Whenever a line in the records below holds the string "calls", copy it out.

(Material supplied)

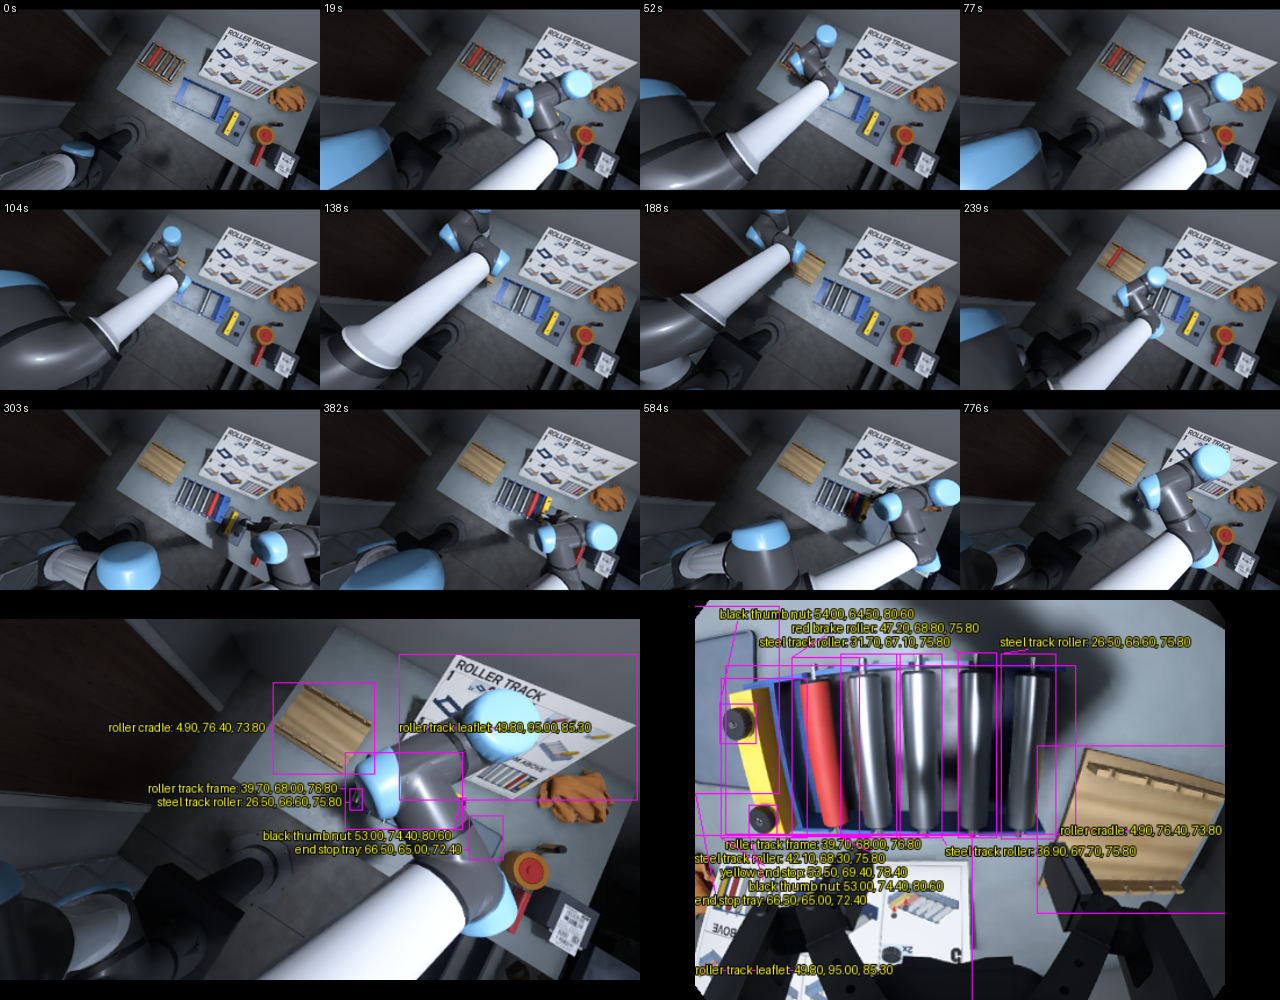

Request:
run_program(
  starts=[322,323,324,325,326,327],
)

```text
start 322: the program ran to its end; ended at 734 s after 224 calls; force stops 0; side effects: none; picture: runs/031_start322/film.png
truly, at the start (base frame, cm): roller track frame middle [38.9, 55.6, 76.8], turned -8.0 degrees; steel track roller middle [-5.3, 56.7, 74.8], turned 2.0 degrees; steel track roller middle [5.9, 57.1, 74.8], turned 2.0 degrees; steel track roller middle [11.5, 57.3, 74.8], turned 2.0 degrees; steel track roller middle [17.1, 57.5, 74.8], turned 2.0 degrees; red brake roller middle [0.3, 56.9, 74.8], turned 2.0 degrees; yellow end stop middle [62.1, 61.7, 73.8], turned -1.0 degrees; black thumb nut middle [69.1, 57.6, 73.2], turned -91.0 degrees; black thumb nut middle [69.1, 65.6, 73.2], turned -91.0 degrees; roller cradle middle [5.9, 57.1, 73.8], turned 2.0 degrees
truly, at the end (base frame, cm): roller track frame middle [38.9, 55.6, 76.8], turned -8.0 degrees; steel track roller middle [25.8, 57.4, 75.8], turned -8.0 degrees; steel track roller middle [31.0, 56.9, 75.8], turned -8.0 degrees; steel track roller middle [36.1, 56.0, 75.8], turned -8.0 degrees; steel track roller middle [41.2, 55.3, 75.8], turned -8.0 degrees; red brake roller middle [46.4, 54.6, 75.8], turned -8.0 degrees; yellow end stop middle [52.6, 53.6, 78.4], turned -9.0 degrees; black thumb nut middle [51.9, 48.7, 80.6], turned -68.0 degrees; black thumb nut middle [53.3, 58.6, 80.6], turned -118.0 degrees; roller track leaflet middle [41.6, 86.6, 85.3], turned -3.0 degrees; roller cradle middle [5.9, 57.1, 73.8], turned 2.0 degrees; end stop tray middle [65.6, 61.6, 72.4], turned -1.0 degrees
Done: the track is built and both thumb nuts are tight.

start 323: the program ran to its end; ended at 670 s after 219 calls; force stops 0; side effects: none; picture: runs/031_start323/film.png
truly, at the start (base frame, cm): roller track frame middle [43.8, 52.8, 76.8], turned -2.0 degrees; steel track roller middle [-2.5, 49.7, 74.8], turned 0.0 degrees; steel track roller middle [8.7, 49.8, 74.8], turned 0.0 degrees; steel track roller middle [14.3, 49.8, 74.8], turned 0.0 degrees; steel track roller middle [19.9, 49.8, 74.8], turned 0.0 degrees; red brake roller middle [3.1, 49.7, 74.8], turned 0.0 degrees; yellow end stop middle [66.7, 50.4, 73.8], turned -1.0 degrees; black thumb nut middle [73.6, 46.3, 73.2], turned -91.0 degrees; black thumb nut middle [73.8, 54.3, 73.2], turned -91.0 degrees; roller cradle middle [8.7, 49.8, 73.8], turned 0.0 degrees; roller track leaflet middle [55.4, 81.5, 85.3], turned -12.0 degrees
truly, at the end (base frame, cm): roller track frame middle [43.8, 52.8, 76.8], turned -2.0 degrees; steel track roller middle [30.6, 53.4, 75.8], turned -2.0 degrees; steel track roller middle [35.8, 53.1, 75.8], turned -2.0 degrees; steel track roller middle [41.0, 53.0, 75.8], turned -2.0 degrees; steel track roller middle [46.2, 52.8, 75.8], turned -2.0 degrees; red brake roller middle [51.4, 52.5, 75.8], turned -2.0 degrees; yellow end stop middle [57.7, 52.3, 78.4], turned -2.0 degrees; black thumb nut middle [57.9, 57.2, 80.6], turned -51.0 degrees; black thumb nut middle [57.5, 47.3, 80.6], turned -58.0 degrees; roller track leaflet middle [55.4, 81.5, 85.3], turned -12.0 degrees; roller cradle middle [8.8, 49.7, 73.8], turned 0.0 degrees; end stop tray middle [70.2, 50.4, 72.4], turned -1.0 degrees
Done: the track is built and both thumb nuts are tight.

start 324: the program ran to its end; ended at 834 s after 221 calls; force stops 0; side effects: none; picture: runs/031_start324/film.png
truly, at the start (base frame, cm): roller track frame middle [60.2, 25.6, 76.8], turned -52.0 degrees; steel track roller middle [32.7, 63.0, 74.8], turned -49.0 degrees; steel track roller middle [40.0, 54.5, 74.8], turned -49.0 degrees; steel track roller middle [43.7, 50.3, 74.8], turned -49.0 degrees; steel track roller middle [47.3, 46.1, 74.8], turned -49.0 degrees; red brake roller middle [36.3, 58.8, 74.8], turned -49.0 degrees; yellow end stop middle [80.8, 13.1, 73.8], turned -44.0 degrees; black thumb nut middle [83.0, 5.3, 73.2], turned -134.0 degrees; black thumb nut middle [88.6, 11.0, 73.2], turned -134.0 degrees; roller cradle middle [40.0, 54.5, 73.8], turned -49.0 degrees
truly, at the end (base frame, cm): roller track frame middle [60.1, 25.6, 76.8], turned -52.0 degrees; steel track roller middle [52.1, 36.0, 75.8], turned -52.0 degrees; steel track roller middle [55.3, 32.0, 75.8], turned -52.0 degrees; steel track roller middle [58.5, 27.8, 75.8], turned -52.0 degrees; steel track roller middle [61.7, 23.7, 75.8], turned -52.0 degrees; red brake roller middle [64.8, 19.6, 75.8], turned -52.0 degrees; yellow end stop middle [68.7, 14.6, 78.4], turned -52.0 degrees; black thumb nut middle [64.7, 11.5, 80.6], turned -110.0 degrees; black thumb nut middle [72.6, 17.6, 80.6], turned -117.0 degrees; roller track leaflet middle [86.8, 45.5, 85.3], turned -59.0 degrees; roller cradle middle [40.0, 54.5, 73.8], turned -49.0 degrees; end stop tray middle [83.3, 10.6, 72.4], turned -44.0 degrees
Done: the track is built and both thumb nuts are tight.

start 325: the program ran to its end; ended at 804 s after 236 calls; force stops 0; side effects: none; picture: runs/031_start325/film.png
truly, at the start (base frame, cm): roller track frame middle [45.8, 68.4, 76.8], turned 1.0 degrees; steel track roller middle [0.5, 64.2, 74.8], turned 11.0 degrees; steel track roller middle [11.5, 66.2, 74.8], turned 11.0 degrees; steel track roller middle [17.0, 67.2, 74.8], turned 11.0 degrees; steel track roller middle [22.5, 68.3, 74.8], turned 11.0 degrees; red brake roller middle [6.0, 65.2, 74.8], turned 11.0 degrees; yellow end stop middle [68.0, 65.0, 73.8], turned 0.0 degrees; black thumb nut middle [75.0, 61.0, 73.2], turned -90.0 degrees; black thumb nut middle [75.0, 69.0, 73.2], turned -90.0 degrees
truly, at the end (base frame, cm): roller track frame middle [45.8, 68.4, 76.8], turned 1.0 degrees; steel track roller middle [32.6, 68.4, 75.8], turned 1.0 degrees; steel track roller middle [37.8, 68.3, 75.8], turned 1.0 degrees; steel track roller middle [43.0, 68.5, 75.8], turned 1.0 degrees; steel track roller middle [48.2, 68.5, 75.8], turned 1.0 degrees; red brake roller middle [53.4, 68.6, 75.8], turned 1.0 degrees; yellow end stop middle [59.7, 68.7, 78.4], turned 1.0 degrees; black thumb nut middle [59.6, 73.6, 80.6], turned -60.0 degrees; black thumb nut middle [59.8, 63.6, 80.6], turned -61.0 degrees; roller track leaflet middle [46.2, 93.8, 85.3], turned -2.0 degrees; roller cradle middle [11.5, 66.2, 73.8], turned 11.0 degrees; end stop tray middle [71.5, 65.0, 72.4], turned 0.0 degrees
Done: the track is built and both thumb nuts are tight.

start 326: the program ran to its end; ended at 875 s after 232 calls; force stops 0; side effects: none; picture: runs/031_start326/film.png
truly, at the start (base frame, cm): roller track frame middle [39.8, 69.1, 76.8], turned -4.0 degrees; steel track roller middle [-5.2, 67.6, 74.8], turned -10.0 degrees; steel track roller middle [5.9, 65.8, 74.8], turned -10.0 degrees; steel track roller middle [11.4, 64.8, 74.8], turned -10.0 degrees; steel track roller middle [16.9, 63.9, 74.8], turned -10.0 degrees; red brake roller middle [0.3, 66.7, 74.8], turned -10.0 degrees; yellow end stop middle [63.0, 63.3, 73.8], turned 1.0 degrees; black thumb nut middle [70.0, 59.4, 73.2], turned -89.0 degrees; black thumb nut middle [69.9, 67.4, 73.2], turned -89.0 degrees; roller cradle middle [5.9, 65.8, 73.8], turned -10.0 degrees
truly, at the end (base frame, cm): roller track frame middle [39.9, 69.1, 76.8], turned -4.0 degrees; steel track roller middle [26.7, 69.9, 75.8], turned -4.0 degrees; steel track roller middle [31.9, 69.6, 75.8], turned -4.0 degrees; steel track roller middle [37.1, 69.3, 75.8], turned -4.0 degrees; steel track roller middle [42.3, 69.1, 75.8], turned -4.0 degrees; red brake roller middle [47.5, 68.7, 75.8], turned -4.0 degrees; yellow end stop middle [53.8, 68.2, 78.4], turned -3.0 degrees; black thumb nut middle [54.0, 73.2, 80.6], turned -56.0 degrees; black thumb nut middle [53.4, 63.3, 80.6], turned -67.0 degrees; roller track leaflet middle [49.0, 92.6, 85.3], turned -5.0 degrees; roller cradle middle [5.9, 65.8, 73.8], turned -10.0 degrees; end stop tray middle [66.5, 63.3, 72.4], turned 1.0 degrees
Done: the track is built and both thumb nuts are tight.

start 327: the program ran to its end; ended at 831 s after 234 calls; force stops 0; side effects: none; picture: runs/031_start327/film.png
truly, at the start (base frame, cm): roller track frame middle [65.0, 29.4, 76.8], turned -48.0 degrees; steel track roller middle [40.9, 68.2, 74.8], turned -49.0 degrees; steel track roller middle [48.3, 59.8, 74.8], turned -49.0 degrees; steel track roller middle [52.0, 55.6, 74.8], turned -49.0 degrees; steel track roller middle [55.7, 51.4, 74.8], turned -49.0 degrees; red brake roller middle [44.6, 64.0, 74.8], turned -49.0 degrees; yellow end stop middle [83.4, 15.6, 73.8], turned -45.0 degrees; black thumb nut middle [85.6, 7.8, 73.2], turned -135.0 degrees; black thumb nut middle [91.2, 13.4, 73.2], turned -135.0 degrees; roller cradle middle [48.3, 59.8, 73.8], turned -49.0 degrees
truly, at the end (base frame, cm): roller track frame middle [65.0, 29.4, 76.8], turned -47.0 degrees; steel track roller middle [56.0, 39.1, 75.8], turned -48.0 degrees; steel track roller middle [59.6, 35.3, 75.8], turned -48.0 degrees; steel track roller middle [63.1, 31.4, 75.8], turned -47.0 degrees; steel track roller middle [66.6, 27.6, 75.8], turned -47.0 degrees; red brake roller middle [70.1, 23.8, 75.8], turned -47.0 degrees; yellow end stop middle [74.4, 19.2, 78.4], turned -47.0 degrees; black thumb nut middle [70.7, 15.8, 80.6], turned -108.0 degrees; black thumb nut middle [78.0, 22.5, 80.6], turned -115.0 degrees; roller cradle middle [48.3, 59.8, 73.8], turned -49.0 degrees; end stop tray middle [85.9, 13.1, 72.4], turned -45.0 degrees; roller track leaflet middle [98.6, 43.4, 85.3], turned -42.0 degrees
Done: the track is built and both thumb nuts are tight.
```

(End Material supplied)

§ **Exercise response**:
start 322: the program ran to its end; ended at 734 s after 224 calls; force stops 0; side effects: none; picture: runs/031_start322/film.png
start 323: the program ran to its end; ended at 670 s after 219 calls; force stops 0; side effects: none; picture: runs/031_start323/film.png
start 324: the program ran to its end; ended at 834 s after 221 calls; force stops 0; side effects: none; picture: runs/031_start324/film.png
start 325: the program ran to its end; ended at 804 s after 236 calls; force stops 0; side effects: none; picture: runs/031_start325/film.png
start 326: the program ran to its end; ended at 875 s after 232 calls; force stops 0; side effects: none; picture: runs/031_start326/film.png
start 327: the program ran to its end; ended at 831 s after 234 calls; force stops 0; side effects: none; picture: runs/031_start327/film.png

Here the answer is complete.